M: Because I said so
D: Because you ate them?
M: Yes
my only hobby is seeing how close i can get to squirrels before they run away
Therapist: Do you know what your problem is?
Me: Would I be here if I did? Did you really go to school for this shit?
[date]
HER: Any hobbies?
ME: I collect old comics
HER: Oh! Like 1st editions?
ME: [flashback to Billy Crystal tied up in basement] Sure
Last week, my sister ran a marathon. Today, she is rappelling down a skyscraper.
I’m starting to think one of us is adopted.
The only good comments section online is on recipes
Me: lets go on a date
Her: umm
Me: what could go wrong
*25 minutes later we are being chased by a pack of raccoons*
They should change the name from all you can eat pancake breakfast to 4 or 5 pancakes at most
There’s an expiration date on this bottle of Bailey’s lmao
Boss: Where’d you go??
Me: I got all the way up front and realized I forgot my pen.
Boss: Okay?
Me: So I went to lunch.
Sorry I ate all your cake after you passed out and then drew your angry eyebrows on so you’d be ready to discuss it when you woke up.

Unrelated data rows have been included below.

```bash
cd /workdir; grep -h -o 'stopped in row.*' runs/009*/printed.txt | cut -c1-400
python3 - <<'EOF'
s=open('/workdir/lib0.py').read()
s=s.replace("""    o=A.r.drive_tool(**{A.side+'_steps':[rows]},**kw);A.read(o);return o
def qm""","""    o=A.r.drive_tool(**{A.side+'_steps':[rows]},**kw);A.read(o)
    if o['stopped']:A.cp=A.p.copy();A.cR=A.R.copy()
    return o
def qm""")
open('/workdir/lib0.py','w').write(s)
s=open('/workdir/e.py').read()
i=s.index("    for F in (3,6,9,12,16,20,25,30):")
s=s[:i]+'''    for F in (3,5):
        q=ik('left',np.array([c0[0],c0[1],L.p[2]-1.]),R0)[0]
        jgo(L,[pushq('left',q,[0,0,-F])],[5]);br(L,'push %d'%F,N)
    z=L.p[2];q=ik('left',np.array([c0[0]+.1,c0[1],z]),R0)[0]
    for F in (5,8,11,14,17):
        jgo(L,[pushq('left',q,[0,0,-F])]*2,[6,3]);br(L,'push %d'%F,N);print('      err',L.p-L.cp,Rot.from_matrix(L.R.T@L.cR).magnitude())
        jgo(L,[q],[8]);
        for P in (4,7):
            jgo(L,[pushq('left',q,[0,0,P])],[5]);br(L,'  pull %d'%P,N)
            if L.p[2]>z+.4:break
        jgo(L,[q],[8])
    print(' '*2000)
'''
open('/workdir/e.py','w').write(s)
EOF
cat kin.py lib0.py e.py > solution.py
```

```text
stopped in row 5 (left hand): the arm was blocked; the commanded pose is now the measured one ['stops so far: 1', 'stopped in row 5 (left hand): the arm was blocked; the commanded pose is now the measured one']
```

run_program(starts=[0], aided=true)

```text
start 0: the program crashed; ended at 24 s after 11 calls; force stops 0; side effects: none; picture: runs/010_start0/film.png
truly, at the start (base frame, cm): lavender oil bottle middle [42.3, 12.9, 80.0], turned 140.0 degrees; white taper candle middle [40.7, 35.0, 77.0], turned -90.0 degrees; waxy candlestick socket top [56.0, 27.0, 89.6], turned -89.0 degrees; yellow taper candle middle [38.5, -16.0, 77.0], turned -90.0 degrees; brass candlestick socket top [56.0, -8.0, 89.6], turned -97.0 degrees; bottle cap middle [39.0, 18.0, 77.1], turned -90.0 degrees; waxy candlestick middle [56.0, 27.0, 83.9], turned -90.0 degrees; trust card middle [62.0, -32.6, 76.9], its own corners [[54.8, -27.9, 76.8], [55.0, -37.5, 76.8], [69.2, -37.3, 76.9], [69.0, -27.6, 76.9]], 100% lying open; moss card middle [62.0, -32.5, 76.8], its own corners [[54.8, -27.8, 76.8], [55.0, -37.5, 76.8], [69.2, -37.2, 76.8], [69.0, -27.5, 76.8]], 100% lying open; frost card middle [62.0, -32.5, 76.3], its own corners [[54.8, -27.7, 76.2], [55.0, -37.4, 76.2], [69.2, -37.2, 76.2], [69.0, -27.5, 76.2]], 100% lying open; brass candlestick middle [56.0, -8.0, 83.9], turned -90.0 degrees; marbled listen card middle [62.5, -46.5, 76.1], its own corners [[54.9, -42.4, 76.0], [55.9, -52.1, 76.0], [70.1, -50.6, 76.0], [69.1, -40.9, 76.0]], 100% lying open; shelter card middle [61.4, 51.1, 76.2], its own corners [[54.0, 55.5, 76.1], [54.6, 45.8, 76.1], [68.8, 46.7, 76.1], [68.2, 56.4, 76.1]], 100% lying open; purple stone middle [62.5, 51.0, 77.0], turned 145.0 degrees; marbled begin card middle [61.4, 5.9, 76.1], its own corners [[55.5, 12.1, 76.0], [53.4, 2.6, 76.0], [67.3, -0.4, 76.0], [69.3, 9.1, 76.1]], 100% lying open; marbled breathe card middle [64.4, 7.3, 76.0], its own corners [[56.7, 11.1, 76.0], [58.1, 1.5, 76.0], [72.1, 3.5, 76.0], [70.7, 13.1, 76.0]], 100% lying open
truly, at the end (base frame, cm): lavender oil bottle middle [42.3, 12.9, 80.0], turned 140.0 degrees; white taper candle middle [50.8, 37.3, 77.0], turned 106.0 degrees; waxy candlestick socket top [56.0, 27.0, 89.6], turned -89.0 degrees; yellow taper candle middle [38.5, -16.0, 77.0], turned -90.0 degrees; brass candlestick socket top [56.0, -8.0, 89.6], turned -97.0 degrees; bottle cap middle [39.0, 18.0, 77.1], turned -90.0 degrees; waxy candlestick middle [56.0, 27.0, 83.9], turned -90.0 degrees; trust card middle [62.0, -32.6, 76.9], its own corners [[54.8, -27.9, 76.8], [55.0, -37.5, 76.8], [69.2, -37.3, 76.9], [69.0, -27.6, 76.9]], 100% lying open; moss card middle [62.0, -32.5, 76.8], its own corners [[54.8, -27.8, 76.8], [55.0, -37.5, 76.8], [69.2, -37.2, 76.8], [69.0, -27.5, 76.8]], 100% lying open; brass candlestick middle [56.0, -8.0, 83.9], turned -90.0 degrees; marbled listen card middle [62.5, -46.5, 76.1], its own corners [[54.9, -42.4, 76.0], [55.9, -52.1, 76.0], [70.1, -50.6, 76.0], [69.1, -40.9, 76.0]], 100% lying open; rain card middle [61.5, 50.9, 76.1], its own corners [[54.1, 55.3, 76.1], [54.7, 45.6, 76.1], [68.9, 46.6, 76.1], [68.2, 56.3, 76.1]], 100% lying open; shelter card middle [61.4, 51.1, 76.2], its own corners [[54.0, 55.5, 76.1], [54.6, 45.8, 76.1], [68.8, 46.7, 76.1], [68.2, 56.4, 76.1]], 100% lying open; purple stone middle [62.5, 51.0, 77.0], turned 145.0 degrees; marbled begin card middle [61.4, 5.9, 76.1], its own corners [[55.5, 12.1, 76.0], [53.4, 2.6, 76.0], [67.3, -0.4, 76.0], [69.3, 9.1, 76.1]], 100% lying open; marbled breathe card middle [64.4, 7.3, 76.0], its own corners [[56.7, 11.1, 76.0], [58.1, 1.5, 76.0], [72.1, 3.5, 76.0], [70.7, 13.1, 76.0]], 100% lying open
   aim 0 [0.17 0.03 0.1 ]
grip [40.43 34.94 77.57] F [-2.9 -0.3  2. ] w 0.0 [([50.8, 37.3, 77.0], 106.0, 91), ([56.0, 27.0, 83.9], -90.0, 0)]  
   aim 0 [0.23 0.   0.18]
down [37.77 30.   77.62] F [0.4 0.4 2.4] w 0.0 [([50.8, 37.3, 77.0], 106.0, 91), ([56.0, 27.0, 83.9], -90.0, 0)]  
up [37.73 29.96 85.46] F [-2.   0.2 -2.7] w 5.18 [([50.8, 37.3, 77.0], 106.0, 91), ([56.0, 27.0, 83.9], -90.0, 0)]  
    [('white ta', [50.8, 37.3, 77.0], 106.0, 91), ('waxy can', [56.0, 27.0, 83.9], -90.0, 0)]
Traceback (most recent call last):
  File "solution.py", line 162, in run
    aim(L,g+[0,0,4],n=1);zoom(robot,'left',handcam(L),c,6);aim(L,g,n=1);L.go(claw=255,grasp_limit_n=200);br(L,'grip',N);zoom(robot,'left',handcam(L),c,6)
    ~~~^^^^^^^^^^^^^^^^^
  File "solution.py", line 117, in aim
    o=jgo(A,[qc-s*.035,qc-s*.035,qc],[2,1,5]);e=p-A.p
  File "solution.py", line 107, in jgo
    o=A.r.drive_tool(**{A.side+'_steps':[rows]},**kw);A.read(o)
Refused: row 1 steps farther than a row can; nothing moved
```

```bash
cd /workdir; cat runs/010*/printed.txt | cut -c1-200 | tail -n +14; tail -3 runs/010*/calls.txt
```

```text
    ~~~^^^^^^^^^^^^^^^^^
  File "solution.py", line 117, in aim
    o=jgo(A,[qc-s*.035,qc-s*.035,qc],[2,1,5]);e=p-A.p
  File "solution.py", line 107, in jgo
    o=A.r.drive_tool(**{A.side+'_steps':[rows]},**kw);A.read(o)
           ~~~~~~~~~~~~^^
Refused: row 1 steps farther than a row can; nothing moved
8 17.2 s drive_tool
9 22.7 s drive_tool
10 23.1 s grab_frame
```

Me, on phone with mom, “I’m drinking a glass of rose’ paired with a warm, toasted strawberry crumble.”
Husband, “You’re drinking wine from a box and eating a pop tart.”
Me, finger to my mouth, “Shhhh….”
I got new glasses with anti-glare lenses but I’m looking at my wife right now and, boy, they clearly do not work
The shower scene from Psycho, but instead of a knife, Norman Bates is wielding a ferocious Chihuahua
“Man, what’s eating you today?
*looks down*
I Don’t know…. GET IT OFF OF ME!!!
All it took was a skirt and one strong gust of wind and all of a sudden, my spirit animal is Hello Kitty.
Everybody keep your fingers crossed for me today.
Nothing’s happening, I just like bossing around internet strangers.
I bet the skeletons, in my gay coworker’s closet, are having a dress up party with fabulous clothes.
If you want to see a true tyrant in action, put one of your kids in charge of the other ones.
men what’s stopping you from looking like this
My 7 year old asked me if he could have a poster of an “artist named Eminem” and I flexed on him by telling him how I saw Eminem live in his hometown of Detroit.
Asking for her hand in marriage means something entirely different if your name’s Frankenstein.